Sin embargo, inclusive más que en García Márquez, Barranquilla conquistó protagonismo futbolero por un esencial narrador argentino. Esencial narrador, se insiste, pero en su edad de piernas frescas más delantero que narrador y, ni hablar, un esperanzado en gritar goles y no en dirigir la Biblioteca Nacional entre 2020 y 2023. Es que Juan Sasturain, el individuo que va siendo todo eso en una sola vida, coloreó unas cuantas pinturas de las Eliminatorias en las hojas de un diario o en sus volúmenes futboleros (“El día del arquero”, “Wing de metegol”, “La patria transpirada”), pero para la Barranquilla de fútbol abrió el espacio de su novela “La lucha continúa” y por medio de las desventuras del Che Pirovano, un arquero que lee al austríaco Peter Handke, tan premio Nobel de Literatura como García Márquez: “En el ’85 yo jugaba en el Unión de Barranquilla desde hacía dos temporadas. Un equipo chico y sin pretensiones, de media tabla para abajo. Antes había estado en el América de Cali, cuando me trajeron del Espanyol de Barcelona, en el ochenta; pero no anduve bien y me vendieron. Lo notable fue que en ese año el Unión de Barranquilla hizo una campaña bárbara y yo nunca atajé mejor. Incluso Bilardo me llevó al banco en unos amistosos de la preselección para México 86, aunque no llegué jugar las Eliminatorias”.
Carlos Bilardo no apeló al arquero que fabuló Sasturain pero sí a Jorge Valdano, quien convirtió el gol con el que Argentina festejó un 1 a 0 sobre Colombia, el 16 de junio de 1985 en el Monumental, como parte del bravo recorrido de Eliminatorias hacia México 86. Cuando ya no hizo goles así, Valdano profundizó su tentación por escribir y por leer. Como escritor, firmó un cuento que compartió el libro “Pelota de papel 1” con uno de Jorge Bermúdez, el central colombiano que participó de aquel partido en el que Fontanarrosa ansiaba que la Argentina recuperara la pelota, y con otro de Juan Pablo Sorin, que chocó con los colombianos en las Eliminatorias hacia el Mundial del 2002 y les metió un tanto en la Copa América del 2004. Como lector, a Valdano le encantaron las páginas del colombiano Daniel Samper, un devoto del fútbol con cuentos impecables como “Dele duro, monseñor”. Realidad digna de una ficción: Samper asistió al estadio de River en el junio de aquel partido y, desde ese momento, año tras año, le insistió a Valdano con que su gol por las Eliminatorias había sido en posición adelantada, lo que trasluce que el fútbol es capaz, entre un millón de consecuencias, de colarse en el vínculo entre alguien que lee y alguien que escribe.
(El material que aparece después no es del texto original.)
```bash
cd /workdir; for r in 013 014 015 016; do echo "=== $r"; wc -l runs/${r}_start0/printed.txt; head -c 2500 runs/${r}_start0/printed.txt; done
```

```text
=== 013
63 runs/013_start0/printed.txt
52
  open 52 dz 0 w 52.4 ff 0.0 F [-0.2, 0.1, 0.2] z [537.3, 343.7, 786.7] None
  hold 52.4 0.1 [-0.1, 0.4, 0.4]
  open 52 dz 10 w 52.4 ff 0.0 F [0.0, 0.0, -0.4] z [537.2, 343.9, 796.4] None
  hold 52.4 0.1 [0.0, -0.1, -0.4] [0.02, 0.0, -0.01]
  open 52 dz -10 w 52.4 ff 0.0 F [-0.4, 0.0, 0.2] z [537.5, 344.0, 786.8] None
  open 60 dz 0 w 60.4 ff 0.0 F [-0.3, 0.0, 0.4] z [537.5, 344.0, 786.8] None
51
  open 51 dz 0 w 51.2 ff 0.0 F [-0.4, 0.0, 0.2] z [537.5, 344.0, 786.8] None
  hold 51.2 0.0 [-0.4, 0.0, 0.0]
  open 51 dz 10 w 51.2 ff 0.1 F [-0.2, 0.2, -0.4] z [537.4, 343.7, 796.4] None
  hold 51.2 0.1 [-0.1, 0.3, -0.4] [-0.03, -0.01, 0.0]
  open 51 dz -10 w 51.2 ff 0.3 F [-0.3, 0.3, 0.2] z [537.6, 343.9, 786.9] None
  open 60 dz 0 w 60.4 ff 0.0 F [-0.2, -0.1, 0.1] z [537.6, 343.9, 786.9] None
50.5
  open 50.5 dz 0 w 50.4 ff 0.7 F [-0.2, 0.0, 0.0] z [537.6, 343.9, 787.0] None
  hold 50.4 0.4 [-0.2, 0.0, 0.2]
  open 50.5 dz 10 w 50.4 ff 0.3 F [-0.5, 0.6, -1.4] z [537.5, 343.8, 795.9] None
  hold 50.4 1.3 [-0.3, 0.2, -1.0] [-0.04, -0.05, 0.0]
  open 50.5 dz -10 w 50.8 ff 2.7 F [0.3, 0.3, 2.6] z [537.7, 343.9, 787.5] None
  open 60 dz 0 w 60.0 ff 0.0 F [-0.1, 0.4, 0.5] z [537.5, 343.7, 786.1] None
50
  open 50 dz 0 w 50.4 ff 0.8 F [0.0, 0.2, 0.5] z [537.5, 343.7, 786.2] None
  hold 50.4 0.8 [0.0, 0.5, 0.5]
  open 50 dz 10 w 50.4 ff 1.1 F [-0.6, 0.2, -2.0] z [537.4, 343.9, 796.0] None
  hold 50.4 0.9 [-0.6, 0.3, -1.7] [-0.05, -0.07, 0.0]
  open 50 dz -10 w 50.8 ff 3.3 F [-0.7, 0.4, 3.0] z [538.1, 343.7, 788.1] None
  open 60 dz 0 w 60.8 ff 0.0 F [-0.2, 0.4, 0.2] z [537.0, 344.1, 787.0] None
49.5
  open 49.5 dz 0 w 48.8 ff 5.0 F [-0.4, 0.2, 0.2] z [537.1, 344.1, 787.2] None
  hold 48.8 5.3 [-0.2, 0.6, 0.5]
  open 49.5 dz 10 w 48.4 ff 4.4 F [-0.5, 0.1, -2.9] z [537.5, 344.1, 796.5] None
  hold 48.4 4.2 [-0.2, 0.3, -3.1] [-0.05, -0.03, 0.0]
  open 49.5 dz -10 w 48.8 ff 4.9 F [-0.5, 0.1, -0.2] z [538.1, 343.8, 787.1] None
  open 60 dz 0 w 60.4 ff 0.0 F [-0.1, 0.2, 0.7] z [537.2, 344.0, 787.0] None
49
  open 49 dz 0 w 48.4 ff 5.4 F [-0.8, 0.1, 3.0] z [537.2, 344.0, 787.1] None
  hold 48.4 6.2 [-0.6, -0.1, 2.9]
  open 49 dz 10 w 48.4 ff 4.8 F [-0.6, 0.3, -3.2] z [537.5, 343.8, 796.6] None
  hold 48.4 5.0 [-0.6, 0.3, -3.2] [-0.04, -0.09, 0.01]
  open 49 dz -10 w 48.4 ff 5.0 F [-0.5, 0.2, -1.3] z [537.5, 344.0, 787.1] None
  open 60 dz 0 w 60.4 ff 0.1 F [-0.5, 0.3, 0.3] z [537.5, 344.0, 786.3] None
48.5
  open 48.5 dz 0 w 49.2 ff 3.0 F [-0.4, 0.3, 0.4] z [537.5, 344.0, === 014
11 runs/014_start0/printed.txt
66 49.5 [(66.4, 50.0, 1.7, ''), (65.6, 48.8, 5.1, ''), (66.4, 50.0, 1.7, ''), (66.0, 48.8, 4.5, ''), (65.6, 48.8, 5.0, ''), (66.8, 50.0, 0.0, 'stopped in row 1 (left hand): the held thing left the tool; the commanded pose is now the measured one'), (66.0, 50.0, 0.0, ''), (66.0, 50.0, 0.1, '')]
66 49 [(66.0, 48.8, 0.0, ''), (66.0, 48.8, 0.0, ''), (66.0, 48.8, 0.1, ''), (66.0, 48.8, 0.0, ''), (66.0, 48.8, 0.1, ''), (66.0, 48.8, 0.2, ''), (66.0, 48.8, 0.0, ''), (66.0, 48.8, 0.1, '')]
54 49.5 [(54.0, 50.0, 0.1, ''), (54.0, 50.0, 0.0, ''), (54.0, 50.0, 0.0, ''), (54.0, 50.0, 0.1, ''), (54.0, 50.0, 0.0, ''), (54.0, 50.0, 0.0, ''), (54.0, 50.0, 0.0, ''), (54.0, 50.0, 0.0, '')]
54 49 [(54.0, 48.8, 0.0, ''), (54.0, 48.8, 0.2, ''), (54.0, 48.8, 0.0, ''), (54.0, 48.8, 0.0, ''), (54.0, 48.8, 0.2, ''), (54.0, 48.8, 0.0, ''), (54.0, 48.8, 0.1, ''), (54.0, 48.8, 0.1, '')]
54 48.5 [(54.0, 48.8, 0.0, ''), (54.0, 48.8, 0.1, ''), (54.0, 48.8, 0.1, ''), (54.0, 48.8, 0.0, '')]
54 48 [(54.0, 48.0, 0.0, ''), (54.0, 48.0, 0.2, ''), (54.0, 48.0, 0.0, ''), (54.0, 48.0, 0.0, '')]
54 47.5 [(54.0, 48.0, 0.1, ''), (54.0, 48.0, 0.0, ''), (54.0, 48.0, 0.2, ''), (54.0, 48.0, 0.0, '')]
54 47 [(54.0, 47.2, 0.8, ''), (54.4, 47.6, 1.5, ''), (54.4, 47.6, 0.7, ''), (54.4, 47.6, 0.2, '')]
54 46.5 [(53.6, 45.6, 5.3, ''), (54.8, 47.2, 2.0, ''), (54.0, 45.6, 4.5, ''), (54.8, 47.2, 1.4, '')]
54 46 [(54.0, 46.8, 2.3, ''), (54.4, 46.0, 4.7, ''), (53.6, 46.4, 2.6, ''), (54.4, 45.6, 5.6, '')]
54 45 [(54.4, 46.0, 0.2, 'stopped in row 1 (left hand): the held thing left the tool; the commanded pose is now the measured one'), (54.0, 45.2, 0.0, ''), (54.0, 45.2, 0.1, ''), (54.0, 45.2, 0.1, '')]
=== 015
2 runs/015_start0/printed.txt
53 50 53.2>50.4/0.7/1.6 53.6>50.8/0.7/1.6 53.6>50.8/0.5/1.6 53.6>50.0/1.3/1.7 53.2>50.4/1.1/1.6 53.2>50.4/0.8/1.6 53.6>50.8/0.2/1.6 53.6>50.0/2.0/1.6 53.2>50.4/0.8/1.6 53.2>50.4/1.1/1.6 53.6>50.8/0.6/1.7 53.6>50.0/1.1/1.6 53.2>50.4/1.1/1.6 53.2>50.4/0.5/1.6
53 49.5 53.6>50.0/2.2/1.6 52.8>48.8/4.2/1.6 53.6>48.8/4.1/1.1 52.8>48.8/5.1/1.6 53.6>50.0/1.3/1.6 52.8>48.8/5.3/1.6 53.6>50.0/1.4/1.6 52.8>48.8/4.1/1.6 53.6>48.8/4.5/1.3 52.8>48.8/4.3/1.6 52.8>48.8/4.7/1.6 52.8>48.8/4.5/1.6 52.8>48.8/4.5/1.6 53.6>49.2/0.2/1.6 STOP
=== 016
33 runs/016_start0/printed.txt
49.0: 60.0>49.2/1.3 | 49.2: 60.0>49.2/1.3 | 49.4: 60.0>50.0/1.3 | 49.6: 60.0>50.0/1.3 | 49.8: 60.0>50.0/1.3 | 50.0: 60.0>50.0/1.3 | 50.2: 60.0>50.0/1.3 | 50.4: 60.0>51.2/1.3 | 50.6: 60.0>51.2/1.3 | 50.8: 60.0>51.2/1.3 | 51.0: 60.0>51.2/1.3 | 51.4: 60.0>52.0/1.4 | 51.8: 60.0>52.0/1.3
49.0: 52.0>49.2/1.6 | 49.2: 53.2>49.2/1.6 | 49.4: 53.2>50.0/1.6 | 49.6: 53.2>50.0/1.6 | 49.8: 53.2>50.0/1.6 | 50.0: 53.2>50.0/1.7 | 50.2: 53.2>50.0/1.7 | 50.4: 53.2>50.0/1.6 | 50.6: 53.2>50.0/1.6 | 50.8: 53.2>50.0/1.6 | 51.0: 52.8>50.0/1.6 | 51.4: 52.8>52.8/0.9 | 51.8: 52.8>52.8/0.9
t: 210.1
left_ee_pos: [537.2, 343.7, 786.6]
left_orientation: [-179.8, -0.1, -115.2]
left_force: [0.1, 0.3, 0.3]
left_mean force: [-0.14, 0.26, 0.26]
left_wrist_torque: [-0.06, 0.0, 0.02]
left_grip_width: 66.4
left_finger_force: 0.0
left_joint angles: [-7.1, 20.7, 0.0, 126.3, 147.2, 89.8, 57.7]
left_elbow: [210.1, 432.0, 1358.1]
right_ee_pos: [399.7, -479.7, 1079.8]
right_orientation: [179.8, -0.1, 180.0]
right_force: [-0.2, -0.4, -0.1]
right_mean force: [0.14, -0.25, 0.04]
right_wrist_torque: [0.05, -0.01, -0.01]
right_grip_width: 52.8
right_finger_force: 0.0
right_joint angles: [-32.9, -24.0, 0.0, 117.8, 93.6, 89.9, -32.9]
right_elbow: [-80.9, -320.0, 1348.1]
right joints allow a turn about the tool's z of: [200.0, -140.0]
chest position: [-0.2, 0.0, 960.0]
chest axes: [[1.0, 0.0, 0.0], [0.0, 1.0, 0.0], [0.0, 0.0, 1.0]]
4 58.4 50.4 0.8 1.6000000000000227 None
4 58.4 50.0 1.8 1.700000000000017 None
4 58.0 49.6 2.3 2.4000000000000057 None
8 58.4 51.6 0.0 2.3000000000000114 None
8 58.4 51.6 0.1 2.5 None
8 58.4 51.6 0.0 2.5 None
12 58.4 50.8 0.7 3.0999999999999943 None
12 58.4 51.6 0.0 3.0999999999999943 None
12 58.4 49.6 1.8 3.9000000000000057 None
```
De ese gol y de muchos otros departieron largo Samper y dos amigos suyos, muy talentosos y muy futboleros: uno, Fontanarrosa; el otro, Joan Manuel Serrat. A los miembros de ese trío los hermanaba ser hinchas del Independiente Santa Fe en Colombia (“espíritus sensibles, como Joan Manuel Serrat y el Negro Fontanarrosa, prefieren perder con Santa Fe que ganar con cualquier otro equipo de Colombia”, reveló Samper), del Barcelona en España y de Rosario Central en Argentina. Samper fue el cálido anfitrión del Negro en su último viaje a tierras colombianas, para el Carnaval de las Artes de Barranquilla, pero nada pudo hacer para frenar una réplica contra esas identidades futboleras durante el último periplo de Fontanarrosa a España. Ocurrió que la Editorial Alfaguara lanzaba un ancho libro con cuentos del autor rosarino entre los que relucía el clásico “El mundo ha vivido equivocado”. Revancha tierna, en ese contexto emergió Valdano, ex jugador de Newell’s y por entonces trabajando en el Real Madrid, y le entregó una camiseta precisamente del Real Madrid que incluía una inscripción labrada entre la gracia y el cariño: “El Negro ha vivido equivocado”.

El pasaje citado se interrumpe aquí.